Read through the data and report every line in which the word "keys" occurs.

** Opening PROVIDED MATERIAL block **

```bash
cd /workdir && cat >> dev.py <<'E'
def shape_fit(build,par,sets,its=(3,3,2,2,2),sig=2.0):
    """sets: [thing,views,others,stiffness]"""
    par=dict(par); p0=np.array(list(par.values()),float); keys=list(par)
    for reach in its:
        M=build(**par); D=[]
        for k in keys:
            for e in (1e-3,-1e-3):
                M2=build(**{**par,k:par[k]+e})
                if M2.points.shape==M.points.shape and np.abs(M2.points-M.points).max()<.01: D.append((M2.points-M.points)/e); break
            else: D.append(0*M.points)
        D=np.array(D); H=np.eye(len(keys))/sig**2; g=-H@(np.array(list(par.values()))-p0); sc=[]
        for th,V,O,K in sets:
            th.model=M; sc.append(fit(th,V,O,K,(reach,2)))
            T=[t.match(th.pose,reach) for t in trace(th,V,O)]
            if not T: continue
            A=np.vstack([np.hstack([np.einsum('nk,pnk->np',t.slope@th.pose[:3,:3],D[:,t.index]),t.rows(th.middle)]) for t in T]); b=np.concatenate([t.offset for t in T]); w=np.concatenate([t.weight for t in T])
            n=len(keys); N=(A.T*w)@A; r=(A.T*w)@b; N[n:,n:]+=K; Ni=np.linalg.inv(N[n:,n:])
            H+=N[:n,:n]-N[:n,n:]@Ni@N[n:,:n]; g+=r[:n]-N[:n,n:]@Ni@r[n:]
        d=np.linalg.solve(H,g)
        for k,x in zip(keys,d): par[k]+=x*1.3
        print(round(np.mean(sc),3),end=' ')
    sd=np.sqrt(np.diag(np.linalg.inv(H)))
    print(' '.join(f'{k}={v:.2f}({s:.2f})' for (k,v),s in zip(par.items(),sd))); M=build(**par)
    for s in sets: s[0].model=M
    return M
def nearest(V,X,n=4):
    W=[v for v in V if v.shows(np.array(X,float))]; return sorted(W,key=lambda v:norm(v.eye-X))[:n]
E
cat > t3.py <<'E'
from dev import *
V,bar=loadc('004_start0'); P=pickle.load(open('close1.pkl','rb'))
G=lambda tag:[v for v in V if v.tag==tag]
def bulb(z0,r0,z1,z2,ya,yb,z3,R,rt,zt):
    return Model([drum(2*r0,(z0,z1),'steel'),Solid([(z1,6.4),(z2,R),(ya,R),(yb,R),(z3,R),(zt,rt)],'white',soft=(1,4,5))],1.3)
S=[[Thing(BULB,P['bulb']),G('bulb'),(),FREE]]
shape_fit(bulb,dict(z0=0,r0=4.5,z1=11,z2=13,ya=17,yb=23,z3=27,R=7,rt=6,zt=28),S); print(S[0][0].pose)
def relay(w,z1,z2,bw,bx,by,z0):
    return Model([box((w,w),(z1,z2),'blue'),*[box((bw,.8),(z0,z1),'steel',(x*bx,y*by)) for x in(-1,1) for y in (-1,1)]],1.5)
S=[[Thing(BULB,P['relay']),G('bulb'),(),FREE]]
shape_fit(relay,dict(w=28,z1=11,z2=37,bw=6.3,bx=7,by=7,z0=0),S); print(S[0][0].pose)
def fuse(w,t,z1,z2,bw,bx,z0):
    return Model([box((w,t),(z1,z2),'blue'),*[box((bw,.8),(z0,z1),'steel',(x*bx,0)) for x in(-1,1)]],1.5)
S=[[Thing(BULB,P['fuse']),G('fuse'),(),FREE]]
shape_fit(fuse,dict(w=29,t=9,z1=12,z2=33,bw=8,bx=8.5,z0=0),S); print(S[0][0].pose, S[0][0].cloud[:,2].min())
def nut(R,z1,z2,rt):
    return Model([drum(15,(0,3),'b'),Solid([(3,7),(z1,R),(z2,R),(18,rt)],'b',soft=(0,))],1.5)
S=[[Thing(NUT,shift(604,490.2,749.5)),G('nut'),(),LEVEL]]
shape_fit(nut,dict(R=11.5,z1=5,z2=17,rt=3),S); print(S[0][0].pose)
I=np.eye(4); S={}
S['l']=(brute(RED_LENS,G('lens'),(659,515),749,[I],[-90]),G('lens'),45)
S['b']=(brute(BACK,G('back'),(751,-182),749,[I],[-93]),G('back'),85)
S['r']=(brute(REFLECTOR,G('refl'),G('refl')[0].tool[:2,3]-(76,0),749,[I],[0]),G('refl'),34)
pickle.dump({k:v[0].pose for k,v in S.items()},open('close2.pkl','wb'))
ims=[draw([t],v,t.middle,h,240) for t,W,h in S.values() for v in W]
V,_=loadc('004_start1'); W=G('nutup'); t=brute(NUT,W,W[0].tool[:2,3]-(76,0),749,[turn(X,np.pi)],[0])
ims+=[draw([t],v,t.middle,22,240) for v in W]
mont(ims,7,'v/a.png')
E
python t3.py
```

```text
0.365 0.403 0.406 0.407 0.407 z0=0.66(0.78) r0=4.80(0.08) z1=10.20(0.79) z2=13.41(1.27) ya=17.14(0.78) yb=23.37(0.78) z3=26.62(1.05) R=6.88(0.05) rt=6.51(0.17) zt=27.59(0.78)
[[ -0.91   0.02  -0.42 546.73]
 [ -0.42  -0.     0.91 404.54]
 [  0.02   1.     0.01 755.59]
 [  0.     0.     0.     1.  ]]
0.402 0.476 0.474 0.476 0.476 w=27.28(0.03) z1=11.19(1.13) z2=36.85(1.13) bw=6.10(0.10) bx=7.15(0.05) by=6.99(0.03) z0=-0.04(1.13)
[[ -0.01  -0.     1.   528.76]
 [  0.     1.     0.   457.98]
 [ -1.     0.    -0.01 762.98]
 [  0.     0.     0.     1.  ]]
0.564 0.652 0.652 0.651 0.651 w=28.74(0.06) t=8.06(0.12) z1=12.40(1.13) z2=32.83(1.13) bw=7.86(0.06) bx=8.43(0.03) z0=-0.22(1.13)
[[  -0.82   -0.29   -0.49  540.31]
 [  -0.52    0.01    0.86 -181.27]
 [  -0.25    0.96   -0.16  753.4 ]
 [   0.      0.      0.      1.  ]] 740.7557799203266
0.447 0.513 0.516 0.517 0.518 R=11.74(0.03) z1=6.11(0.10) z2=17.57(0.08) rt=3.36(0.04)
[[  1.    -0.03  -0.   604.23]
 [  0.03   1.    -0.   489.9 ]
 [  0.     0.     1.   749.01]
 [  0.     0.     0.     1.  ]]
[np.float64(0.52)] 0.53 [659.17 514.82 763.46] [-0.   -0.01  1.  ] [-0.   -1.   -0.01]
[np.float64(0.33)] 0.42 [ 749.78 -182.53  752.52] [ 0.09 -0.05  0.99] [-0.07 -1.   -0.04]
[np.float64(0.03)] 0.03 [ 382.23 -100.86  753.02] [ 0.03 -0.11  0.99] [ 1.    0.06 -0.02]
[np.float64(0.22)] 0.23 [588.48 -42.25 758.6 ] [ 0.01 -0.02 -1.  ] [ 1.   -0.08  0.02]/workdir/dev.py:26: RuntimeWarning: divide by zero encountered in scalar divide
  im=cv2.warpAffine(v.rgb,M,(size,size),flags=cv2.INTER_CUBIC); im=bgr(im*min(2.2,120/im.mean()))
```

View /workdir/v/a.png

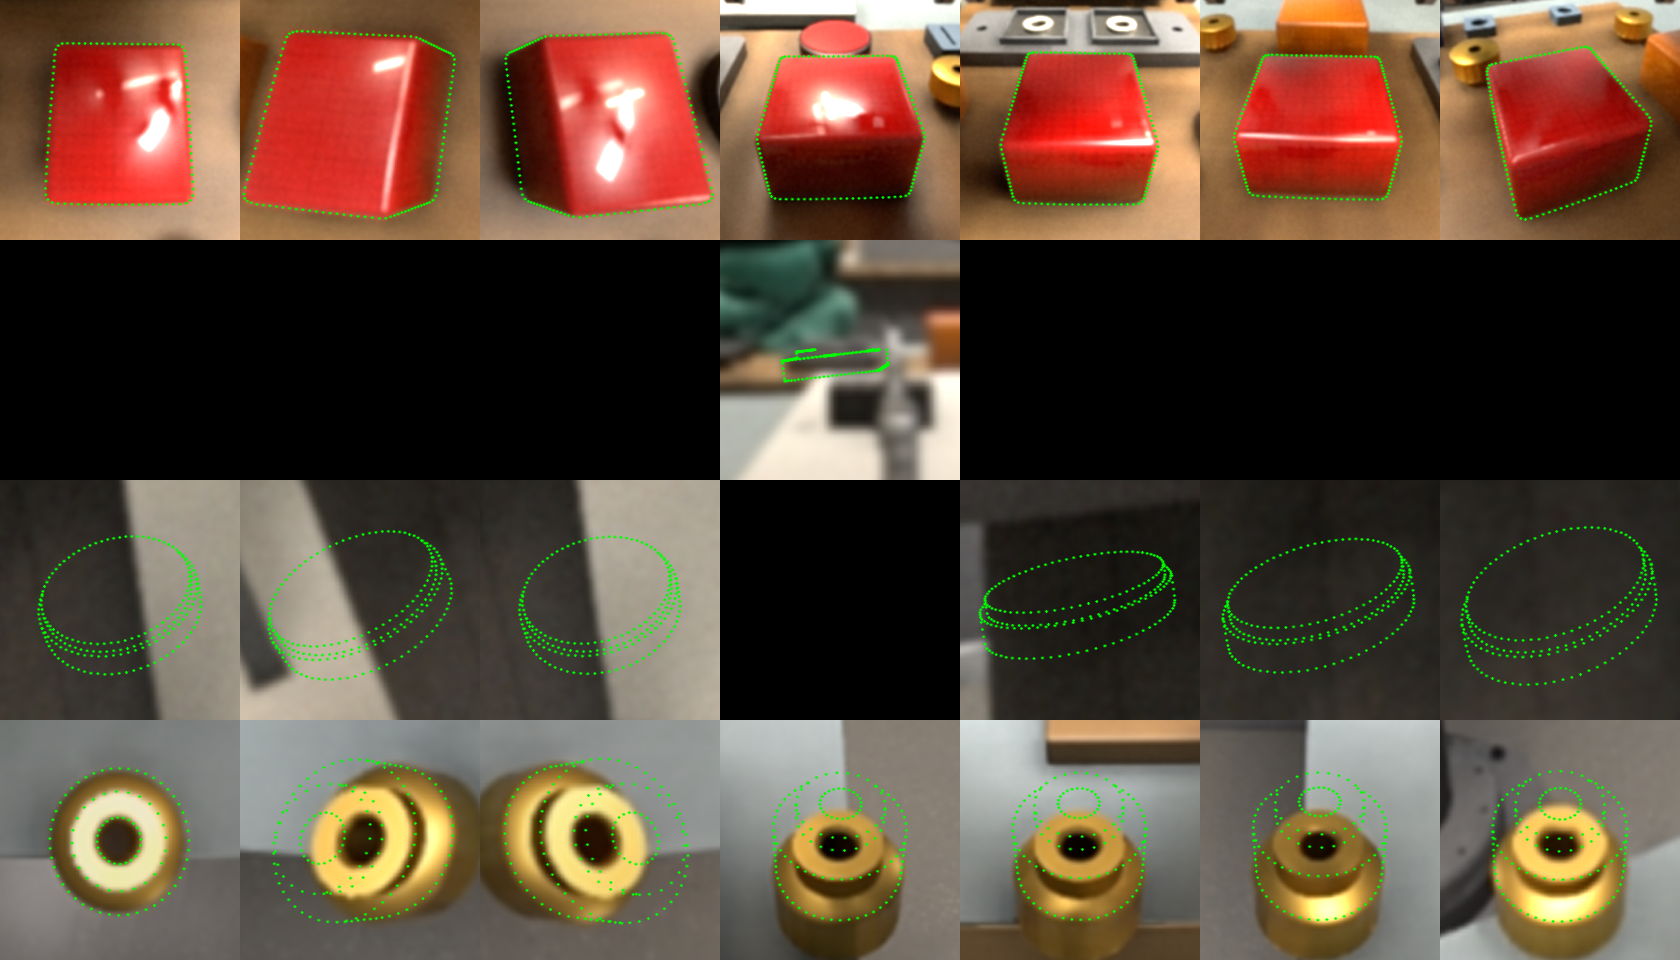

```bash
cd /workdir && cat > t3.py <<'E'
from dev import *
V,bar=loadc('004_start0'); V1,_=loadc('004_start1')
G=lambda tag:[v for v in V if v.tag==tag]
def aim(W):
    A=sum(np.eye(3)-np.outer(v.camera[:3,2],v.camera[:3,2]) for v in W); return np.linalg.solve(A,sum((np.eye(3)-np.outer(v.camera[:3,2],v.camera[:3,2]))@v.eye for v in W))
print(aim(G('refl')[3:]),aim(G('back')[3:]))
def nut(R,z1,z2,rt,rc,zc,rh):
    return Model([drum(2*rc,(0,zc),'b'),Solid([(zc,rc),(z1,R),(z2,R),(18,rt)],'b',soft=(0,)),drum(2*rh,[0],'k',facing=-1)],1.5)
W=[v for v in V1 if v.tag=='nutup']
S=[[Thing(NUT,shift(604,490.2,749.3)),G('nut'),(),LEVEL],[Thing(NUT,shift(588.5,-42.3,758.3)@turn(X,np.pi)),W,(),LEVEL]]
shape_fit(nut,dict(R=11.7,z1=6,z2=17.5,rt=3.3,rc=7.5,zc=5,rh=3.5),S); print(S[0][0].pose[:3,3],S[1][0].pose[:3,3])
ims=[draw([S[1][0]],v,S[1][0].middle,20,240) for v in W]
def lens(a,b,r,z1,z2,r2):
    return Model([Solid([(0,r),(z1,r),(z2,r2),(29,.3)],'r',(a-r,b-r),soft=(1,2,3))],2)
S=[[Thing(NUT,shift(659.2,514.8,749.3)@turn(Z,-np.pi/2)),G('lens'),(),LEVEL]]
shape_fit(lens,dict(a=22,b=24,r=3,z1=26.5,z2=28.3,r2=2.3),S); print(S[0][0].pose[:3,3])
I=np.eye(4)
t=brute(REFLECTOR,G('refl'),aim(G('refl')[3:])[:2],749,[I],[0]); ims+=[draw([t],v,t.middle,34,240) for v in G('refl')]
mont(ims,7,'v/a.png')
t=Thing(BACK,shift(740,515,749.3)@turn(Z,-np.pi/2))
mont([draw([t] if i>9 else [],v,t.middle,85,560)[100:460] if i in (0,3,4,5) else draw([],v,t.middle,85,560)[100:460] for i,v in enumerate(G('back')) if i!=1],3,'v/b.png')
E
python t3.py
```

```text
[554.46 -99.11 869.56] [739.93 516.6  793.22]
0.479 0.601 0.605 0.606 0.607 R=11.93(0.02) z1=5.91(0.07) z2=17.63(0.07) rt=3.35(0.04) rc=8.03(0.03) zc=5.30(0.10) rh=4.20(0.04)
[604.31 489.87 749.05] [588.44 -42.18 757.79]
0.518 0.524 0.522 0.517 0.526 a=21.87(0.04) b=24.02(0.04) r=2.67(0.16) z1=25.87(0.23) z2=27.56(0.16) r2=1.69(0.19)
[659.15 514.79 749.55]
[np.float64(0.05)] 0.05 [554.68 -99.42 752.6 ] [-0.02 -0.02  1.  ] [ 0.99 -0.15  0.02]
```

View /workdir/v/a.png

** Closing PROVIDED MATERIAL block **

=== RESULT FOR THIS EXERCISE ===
    par=dict(par); p0=np.array(list(par.values()),float); keys=list(par)
        for k in keys:
        D=np.array(D); H=np.eye(len(keys))/sig**2; g=-H@(np.array(list(par.values()))-p0); sc=[]
            n=len(keys); N=(A.T*w)@A; r=(A.T*w)@b; N[n:,n:]+=K; Ni=np.linalg.inv(N[n:,n:])
        for k,x in zip(keys,d): par[k]+=x*1.3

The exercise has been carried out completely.